Imbauan yang menurut Harmoko adalah instruksi langsung dari Presiden Soeharto itu diulangi oleh pejabat di pusat hingga pengurus RT. Daerah yang dilintasi gerhana seperti Jawa Tengah dan Jawa Timur, kampanye larangan menonton gerhana ini dipimpin langsung oleh gubernur atau wakil gubernur.
Setiap kelurahan di provinsi-provinsi itu bahkan menyiapkan 75 orang penyuluh yang berkeliling setiap hari mengingatkan agar jangan menonton gerhana. Karena para penyuluh ini mendapat uang lembur, mereka kerap berseloroh agar gerhana bisa diundur karena bisa dapat tambahan penghasilan.
Ribuan spanduk juga dipasang di jalan-jalan utama, jutaan pamflet disebar, bahkan ada selebaran yang "diterjunkan" dari pesawat. "Hanya satu cara melihat gerhana dengan aman, lihatlah melalui layar TVRI Anda," begitu anjuran yang disampaikan setiap sore oleh TVRI, satu-satunya stasiun televisi yang ada ketika itu.
Kecemasan akan naiknya angka orang buta akibat gerhana juga muncul di media cetak. Harian Kedaulatan Rakyat pada 10 Juni 1983 memuat artikel berjudul Kini di Indonesia Ada 1.911.000 Orang Buta, Setelah GMT Berapa?"
Artikel itu menyebut bahaya menatap gerhana matahari karena bisa bikin mata buta. "Pokoknya jangan melihat langsung, lihat saja lewat televisi, semoga kita terhindar dari bahaya," tulis Sarwidji, si penyusun artikel.
Larangan menonton gerhana ini juga muncul sebelum film diputar di bioskop. Ketika itu orang menyebutnya "slide antibuta". Bahkan sejak 1 Juni 1983, panggung wayang orang Sriwedari dan pertunjukan Srimulat di Solo pun dititipi penyuluhan soal gerhana.
Bahkan pemerintah juga memberangus buku-buku yang mengajarkan cara melihat gerhana dengan aman.
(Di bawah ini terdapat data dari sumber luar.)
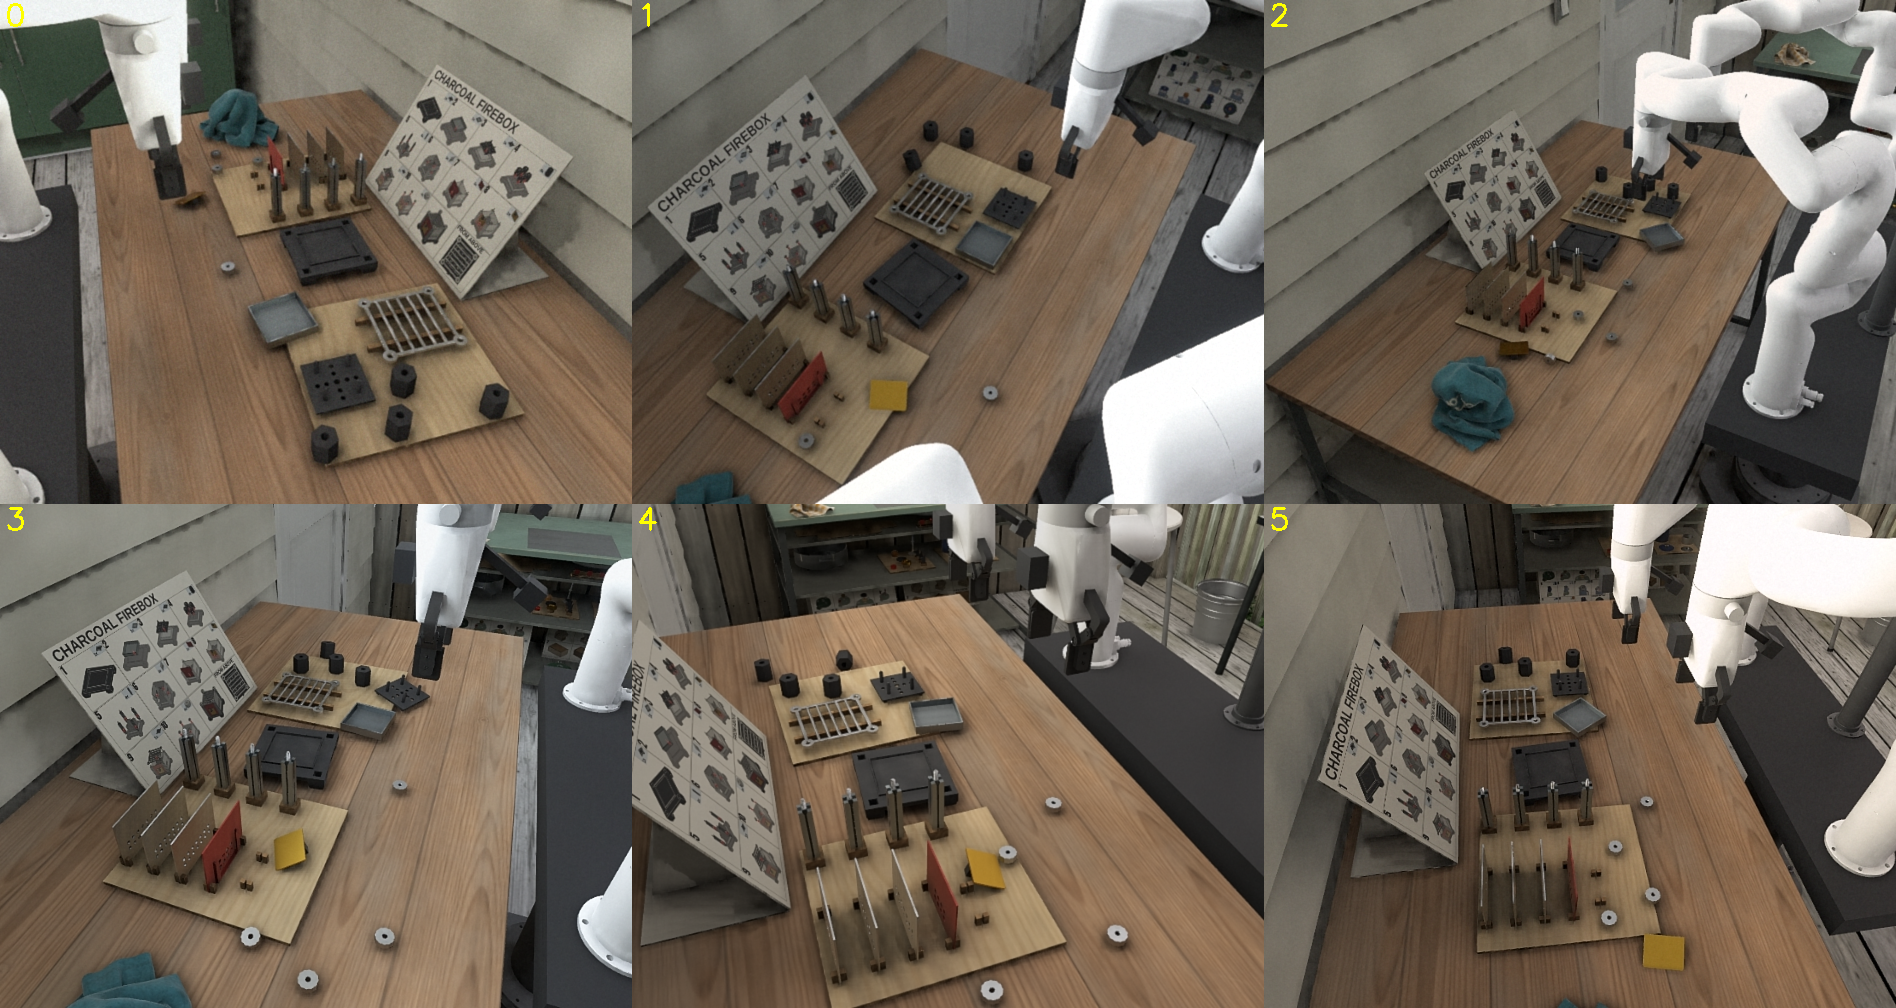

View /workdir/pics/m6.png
Buku Pemandu Wisata Gerhana Matahari Total terbitan PT Promosi Nusantara, misalnya, disita pemerintah provinsi Jawa Timur karena buku setebal 27 halaman itu ada lampiran cara membuat alat melihat gerhana.
Pemerintah juga melarang penjualan "kaca mata gerhana". Produsen kaca mata seperti PD Besar Bandung pun terpaksa memusnahkan 18 ribu kaca mata yang siap jual.
Razia juga meluas ke jimat. Aparat keamanan di Madura menyita jimat seharga Rp 1.000 yang pemakainya konon bisa melihat gerhana dengan mata telanjang dan tidak buta. Sementara itu di Manado, pemerintah setempat secara khusus menghimbau bahwa opo-opo alias jimat tidak akan mampu melawan kebutaan akibat gerhana.
Rupanya kampanye ini ampuh karena saat gerhana jalan-jalan di Jawa Barat, Jawa Tengah, Yogyakarta, dan Jawa Timur sepi. Mayoritas orang sembunyi di dalam rumah.
Menpen Harmoko mengatakan kepatuhan masyarakat mengikuti petunjuk pemerintah mengenai cara menyaksikan gerhana menunjukkan bukti keberhasilan kegiatan penerangan pemerintah. Harmoko menganggap keterangan soal gerhana cukup jelas dan tidak bernada menakut-nakuti. "Sementara masyarakat mau meresapi informasi tersebut," ujarnya.